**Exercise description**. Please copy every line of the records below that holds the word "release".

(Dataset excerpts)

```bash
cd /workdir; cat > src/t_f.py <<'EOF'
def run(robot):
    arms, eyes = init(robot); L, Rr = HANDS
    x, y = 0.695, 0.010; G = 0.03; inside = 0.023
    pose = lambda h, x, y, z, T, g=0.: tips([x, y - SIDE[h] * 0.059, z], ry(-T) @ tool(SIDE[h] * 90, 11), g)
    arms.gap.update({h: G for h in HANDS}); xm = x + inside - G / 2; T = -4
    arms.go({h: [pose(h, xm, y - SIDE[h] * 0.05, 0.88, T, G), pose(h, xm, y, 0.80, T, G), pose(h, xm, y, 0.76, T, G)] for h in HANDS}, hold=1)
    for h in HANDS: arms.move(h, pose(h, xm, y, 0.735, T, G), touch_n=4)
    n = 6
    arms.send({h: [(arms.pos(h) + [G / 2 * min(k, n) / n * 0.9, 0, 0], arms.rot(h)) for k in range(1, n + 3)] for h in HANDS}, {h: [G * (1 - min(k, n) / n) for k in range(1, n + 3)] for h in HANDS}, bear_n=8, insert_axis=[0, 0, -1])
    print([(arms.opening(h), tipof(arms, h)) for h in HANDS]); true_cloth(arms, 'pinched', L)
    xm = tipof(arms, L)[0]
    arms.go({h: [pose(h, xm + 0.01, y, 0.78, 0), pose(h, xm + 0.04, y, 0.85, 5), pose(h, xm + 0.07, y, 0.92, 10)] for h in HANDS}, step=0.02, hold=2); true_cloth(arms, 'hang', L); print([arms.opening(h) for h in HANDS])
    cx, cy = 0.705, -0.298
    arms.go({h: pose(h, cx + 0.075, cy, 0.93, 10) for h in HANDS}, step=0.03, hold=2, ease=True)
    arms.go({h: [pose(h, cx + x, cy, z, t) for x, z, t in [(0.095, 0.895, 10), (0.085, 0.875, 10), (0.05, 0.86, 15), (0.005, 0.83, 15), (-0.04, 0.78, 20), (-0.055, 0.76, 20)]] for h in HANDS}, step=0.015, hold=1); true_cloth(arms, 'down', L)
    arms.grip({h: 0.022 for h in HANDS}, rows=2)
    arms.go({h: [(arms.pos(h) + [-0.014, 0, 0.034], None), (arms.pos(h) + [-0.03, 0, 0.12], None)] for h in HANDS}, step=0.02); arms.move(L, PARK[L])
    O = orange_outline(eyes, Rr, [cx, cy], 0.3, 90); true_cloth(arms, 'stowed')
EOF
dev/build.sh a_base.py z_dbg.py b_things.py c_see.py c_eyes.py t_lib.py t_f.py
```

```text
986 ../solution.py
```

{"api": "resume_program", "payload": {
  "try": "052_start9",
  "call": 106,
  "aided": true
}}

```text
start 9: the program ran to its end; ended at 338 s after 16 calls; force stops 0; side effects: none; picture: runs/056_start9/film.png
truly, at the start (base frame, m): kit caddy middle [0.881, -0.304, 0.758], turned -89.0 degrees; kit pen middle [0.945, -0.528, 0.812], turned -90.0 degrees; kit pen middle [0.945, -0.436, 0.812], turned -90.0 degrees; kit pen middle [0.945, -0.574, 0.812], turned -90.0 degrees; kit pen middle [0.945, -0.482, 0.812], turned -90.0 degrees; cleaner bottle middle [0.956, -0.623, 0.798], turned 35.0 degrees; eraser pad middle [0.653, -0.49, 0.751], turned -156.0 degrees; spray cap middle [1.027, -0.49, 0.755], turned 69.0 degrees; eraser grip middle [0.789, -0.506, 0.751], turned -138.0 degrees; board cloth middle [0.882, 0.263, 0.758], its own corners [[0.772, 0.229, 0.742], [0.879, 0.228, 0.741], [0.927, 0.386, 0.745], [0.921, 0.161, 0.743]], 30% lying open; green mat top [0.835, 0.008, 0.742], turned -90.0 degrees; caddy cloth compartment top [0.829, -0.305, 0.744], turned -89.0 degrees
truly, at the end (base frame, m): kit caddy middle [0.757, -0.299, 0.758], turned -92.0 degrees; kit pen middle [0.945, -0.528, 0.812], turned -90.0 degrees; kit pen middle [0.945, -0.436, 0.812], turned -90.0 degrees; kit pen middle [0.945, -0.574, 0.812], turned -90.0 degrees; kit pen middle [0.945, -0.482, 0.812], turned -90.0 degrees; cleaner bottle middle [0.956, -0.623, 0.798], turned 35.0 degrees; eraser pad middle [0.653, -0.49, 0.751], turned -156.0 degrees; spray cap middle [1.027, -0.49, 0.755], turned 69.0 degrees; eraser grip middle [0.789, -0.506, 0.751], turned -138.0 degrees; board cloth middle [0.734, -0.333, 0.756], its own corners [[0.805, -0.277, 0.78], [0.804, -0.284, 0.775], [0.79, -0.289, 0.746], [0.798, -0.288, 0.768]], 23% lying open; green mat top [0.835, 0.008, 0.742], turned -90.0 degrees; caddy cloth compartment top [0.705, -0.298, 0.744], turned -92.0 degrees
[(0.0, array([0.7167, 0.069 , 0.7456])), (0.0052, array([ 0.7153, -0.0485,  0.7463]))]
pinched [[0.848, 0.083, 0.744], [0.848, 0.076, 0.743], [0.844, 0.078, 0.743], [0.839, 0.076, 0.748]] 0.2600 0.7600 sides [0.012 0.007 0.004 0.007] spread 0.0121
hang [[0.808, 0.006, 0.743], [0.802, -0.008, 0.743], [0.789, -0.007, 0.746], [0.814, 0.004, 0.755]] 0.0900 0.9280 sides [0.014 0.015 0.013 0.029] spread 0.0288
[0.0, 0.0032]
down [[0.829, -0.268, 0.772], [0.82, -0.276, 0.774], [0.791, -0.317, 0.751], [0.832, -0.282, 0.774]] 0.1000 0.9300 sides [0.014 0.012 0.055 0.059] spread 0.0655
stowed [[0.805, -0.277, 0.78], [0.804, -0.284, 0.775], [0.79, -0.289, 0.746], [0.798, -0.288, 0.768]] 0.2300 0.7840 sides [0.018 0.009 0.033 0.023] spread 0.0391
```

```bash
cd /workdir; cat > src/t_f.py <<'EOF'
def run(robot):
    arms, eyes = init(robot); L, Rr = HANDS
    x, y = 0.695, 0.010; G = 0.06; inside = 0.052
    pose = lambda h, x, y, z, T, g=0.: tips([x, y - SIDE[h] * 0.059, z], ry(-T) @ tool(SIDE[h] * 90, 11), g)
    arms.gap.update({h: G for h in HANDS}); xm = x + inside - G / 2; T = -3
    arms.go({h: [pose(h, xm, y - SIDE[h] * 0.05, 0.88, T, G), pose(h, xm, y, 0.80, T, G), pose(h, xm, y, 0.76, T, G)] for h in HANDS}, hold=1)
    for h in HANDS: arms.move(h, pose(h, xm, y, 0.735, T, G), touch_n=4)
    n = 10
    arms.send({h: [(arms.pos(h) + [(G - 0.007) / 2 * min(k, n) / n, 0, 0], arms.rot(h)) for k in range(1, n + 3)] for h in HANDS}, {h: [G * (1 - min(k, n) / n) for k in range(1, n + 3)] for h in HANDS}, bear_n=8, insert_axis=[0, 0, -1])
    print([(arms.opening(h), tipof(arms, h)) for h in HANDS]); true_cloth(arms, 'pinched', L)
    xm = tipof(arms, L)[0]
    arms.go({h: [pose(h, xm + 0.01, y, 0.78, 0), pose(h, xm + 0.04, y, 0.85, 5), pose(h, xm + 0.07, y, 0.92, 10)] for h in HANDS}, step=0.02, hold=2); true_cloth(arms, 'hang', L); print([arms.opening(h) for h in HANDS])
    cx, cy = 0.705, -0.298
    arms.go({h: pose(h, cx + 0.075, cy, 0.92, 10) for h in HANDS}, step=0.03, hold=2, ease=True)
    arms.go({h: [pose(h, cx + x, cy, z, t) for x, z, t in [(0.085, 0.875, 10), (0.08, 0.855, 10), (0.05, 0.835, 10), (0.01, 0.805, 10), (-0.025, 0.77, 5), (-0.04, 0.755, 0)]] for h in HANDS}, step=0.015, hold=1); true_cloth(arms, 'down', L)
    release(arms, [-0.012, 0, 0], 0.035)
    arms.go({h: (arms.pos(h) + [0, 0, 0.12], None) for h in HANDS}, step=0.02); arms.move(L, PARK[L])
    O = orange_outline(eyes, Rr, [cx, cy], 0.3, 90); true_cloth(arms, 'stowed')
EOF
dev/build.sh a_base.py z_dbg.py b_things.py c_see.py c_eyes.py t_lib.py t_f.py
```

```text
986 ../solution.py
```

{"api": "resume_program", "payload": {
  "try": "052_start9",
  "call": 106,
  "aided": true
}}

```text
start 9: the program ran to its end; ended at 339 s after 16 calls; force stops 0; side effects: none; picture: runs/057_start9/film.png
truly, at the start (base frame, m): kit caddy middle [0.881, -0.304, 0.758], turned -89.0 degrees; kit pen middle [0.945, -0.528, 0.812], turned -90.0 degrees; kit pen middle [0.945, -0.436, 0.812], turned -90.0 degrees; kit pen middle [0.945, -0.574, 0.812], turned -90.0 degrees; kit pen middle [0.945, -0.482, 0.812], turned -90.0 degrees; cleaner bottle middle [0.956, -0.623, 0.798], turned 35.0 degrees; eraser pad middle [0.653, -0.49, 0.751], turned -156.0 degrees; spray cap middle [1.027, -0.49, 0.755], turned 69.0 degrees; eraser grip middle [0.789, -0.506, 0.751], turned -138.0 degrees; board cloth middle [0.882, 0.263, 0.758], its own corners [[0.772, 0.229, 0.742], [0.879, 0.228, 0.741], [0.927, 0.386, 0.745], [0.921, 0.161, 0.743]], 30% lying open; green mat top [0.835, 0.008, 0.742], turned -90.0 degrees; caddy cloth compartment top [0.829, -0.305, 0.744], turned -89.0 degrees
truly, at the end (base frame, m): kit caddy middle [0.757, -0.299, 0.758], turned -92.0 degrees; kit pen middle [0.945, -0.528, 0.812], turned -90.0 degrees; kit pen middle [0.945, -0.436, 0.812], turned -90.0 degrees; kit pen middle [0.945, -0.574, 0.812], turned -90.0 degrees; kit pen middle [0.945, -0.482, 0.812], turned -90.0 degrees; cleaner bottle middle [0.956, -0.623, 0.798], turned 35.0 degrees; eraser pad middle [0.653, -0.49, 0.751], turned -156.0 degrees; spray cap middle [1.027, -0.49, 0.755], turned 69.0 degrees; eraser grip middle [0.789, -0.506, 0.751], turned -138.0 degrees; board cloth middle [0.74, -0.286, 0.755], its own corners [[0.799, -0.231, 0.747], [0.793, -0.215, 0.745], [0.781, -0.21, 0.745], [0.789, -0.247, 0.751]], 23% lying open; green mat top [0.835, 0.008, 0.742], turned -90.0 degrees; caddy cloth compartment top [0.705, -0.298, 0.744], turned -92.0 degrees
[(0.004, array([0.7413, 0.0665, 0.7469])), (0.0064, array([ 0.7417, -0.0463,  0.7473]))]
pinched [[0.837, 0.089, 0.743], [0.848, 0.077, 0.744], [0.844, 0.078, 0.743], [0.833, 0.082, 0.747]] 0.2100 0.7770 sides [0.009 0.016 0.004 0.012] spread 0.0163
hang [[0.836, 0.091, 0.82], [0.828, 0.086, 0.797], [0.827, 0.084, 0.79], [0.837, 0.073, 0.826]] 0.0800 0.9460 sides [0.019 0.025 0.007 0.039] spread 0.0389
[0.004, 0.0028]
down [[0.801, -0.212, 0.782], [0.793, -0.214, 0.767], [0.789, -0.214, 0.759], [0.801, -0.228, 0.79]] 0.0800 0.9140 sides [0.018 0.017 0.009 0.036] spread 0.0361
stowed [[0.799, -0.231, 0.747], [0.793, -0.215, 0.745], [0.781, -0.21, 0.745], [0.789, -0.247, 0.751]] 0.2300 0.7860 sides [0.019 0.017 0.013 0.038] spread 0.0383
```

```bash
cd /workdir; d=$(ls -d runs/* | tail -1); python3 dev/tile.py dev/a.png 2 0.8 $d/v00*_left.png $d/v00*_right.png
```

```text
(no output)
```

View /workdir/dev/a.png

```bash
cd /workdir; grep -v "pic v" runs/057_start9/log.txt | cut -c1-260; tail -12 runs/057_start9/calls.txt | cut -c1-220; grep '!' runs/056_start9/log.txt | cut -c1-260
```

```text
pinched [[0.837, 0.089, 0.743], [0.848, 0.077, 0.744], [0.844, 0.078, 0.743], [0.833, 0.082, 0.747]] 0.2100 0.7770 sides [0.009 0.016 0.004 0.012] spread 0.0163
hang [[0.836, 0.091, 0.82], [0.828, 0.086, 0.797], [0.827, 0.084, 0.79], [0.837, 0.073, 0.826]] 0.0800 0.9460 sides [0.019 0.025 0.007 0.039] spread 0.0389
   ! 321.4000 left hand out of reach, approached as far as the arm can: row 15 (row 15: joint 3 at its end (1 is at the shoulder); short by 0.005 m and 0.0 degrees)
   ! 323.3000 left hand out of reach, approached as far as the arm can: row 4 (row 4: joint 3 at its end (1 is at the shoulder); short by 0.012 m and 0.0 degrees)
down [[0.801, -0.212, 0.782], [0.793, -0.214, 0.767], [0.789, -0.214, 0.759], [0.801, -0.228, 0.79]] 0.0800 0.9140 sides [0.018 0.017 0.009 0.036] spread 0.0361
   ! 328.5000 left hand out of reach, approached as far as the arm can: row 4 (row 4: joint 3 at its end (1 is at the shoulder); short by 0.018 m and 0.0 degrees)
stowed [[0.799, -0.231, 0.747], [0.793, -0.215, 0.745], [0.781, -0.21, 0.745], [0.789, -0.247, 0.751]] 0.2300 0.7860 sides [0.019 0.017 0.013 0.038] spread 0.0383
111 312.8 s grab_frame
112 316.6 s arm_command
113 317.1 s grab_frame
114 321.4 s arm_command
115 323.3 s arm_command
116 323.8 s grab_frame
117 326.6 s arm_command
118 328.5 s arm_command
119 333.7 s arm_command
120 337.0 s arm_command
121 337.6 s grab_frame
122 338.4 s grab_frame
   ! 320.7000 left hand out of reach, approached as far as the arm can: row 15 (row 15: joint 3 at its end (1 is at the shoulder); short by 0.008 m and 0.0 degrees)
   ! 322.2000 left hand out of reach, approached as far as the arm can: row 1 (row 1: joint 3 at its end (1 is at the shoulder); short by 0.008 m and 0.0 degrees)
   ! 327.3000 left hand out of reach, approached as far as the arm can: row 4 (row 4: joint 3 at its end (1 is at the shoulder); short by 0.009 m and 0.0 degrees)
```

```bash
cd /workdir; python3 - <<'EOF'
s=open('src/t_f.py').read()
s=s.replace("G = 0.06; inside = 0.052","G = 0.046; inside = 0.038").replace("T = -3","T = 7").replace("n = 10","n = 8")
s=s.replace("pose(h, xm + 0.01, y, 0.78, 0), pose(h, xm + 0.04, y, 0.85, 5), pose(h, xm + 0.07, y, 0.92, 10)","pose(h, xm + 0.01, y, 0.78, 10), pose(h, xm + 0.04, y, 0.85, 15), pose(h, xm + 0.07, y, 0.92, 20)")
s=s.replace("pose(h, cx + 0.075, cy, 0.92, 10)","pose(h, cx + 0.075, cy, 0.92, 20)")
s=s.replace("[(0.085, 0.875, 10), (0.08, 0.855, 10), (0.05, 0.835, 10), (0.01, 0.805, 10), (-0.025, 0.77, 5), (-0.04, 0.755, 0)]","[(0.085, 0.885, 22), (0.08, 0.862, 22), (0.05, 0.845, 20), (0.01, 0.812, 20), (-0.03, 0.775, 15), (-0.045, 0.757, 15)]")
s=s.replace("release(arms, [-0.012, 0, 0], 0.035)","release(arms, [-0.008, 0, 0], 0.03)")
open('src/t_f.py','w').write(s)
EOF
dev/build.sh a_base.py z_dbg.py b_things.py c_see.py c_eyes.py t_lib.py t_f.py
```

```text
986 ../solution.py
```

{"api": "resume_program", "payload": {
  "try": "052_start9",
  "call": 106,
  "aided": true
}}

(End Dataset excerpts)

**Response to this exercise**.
    release(arms, [-0.012, 0, 0], 0.035)
s=s.replace("release(arms, [-0.012, 0, 0], 0.035)","release(arms, [-0.008, 0, 0], 0.03)")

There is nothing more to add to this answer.